Patient, female, 62 years old, pancreatic cancer
Abstract
1. Patient XXX, female, 62 years old, was admitted to the hospital for ‘intermittent epigastric distension and pain for more than half a year, diagnosed with pancreatic cancer for 2 months’. On examination, there was no yellow discolouration of the skin and sclera, no enlargement of superficial lymph nodes, and no abnormalities in the heart, lungs and abdomen.
2. Tumour markers of pancreatic cancer: CA-125 97.0U/mL; CA19-9 477.8U/mL; CA24-2 25.1IU/mL; CA-50 362.0IU/mL, all of which were elevated.
3. Biochemical examination: transaminases and bilirubin were elevated.

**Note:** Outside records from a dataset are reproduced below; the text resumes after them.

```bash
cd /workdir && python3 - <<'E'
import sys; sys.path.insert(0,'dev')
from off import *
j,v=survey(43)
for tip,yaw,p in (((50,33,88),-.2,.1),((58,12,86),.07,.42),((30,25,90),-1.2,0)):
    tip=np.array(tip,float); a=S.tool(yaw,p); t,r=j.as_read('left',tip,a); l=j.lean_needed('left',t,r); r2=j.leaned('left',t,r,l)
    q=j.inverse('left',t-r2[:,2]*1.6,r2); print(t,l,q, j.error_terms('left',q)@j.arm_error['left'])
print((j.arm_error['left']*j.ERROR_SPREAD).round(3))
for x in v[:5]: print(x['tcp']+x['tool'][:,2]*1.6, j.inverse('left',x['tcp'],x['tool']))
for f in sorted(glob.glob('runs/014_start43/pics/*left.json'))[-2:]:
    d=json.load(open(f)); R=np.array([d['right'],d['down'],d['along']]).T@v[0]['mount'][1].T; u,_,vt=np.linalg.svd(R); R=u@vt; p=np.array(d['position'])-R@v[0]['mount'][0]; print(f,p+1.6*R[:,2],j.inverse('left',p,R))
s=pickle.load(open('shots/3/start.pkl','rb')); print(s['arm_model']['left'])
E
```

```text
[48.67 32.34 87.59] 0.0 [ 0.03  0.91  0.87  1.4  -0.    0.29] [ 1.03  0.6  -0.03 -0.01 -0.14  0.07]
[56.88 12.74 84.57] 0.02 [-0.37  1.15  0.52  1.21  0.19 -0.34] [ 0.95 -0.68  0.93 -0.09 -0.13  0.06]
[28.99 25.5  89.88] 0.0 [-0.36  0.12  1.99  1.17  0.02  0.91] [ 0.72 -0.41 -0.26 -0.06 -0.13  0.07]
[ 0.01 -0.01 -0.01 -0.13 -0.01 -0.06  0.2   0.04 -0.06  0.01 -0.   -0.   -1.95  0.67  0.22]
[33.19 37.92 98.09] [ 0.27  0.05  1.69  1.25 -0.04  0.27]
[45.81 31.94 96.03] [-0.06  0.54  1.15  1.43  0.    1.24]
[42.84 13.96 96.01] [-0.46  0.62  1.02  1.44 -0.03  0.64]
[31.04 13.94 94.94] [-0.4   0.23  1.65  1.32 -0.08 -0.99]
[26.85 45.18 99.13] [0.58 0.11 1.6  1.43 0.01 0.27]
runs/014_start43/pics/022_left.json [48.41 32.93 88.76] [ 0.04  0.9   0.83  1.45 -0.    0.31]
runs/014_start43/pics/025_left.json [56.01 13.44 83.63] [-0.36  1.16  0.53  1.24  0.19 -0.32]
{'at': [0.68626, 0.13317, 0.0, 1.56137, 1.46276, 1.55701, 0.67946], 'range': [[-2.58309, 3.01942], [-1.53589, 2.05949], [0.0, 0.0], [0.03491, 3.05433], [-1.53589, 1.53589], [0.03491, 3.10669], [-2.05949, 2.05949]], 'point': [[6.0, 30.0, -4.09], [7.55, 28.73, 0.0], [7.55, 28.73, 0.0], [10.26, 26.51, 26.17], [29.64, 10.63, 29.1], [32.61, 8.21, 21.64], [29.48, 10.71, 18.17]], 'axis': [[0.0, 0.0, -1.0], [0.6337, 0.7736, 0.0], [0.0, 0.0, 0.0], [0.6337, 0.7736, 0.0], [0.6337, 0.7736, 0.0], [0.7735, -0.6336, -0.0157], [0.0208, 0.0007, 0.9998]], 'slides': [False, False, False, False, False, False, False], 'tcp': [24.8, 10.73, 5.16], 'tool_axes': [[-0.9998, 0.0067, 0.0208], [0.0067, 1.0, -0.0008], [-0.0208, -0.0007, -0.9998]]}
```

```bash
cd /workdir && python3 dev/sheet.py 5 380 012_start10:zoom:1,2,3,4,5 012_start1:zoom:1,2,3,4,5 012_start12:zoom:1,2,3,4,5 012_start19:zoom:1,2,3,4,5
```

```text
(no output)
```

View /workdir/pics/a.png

Alanine aminotransferase 83.0 U/L; aspartate aminotransferase 74.5 U/L; direct bilirubin 56.70 μmol/L; total bilirubin 64.20 μmol/L.
4. Abdominal MRI: the present pancreatic head is full and low-intensified, the lower part of the common bile duct is invaded and truncated, the intra-and extra-hepatic bile ducts and the tail of the pancreatic body are obstructively dilated above the common bile duct, and the intrahepatic diffuse and multiple abnormally intensified nodules are considered as metastasis; the abdominal segment of the para-oesophagus, the intra-abdominal cavity, and the retroperitoneal lymph nodes are displayed, and some of them have enlarged, and metastasis is considered as metastasis.
5. Pancreatic mass puncture histopathology: heterogeneous cells are seen microscopically, suspicious of tumour cells.
Clinical diagnosis
1. malignant tumour of the pancreatic head Extensive liver metastases cT4N2M1 stage IV KPS score: 80;
2. Incomplete common bile duct obstruction;
3. Elevated blood glucose.

Treatment options
1. Placement of a stent in the partially obstructed common bile duct to relieve obstructive jaundice.
2. Local heavy ion therapy is performed for the primary lesion of pancreatic head cancer, with the prescribed dose of 36Gy (RBE)/12fx and 3.0Gy (RBE)/fx, and the complementary dose of 22.5Gy (RBE)/5f and 4.5Gy (RBE)/f for the retracted field to prevent the tumour from progressing and aggravating the local compression of choledochal ducts and hepatic hilar vessels, and to ensure the smooth circulation of blood and bile to the liver;
3. The systemic treatment plan is: NASOX regimen (Oxaliplatin + Onivyde /Liposomal Irinotecan + S-1 (Tegafur/Gimeracil/Oteracil)+Nimotuzumab
Carbon ion radiotherapy programme

[Efficacy evaluation]: CR

Above is a clinical outcome evaluation: pancreatic lesions, left is before treatment, middle is more than one month after treatment, right is more than two months after treatment.

Above is the evaluation of clinical efficacy: liver metastatic lesions, left is before treatment, middle is more than one month after treatment, right is more than two months after treatment.

Above is a clinical outcome evaluation: biliary obstruction, left is before treatment, middle is more than one month after treatment, right is more than two months after treatment.

Summary
The patient initially presented with ‘epigastric distension and pain’, accompanied by jaundice, elevated blood glucose and cholestasis, which is in line with the typical manifestations of pancreatic head cancer compressing the common bile duct and impaired pancreatic endocrine function; the imaging showed pancreatic head occupancy and hepatic metastasis, and combined with the pathological diagnosis, it is in line with pancreatic cancer hepatic metastasis (cT4N2M1 stage IV). The patient was already in stage IV at the time of diagnosis, suggesting a poor prognosis and a survival period of 3-6 months in general, but in this case, the patient achieved a very significant therapeutic effect through comprehensive treatment, and the survival period was expected to be significantly prolonged. This patient was treated with a multidisciplinary model, including chemotherapy, targeted therapy, immunotherapy and radiotherapy, reflecting the integrated strategy of ‘systemic therapy + local therapy’ for advanced pancreatic cancer. The patient's biliary obstruction was relieved by carbon ion therapy in combination with systemic therapy, and the metastatic lesions in the pancreas and liver disappeared from the diffusion restriction suggested by MRI DWI, which led to a complete clinical remission.